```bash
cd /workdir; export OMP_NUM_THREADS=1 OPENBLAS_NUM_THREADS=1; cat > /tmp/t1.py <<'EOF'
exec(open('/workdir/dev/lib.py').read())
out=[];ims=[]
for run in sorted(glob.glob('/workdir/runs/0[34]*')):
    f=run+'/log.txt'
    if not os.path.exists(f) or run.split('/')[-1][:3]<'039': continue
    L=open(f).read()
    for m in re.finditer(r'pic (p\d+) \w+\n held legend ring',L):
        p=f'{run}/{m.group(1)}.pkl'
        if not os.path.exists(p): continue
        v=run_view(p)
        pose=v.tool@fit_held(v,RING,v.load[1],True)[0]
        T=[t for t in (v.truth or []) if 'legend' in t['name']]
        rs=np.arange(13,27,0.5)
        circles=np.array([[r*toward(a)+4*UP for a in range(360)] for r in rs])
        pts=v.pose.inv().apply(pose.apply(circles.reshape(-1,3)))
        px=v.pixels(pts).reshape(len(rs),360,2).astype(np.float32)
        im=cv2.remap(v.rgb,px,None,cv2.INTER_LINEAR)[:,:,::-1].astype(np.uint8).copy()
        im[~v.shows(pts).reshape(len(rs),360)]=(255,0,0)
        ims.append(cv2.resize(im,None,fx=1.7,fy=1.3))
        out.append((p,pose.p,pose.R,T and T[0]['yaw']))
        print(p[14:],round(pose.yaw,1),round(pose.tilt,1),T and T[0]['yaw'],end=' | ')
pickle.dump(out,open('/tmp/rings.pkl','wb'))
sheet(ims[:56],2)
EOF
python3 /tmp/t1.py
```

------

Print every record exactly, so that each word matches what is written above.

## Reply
```bash
cd /workdir; export OMP_NUM_THREADS=1 OPENBLAS_NUM_THREADS=1; cat > /tmp/t1.py <<'EOF'
exec(open('/workdir/dev/lib.py').read())
out=[];ims=[]
for run in sorted(glob.glob('/workdir/runs/0[34]*')):
    f=run+'/log.txt'
    if not os.path.exists(f) or run.split('/')[-1][:3]<'039': continue
    L=open(f).read()
    for m in re.finditer(r'pic (p\d+) \w+\n held legend ring',L):
        p=f'{run}/{m.group(1)}.pkl'
        if not os.path.exists(p): continue
        v=run_view(p)
        pose=v.tool@fit_held(v,RING,v.load[1],True)[0]
        T=[t for t in (v.truth or []) if 'legend' in t['name']]
        rs=np.arange(13,27,0.5)
        circles=np.array([[r*toward(a)+4*UP for a in range(360)] for r in rs])
        pts=v.pose.inv().apply(pose.apply(circles.reshape(-1,3)))
        px=v.pixels(pts).reshape(len(rs),360,2).astype(np.float32)
        im=cv2.remap(v.rgb,px,None,cv2.INTER_LINEAR)[:,:,::-1].astype(np.uint8).copy()
        im[~v.shows(pts).reshape(len(rs),360)]=(255,0,0)
        ims.append(cv2.resize(im,None,fx=1.7,fy=1.3))
        out.append((p,pose.p,pose.R,T and T[0]['yaw']))
        print(p[14:],round(pose.yaw,1),round(pose.tilt,1),T and T[0]['yaw'],end=' | ')
pickle.dump(out,open('/tmp/rings.pkl','wb'))
sheet(ims[:56],2)
EOF
python3 /tmp/t1.py
```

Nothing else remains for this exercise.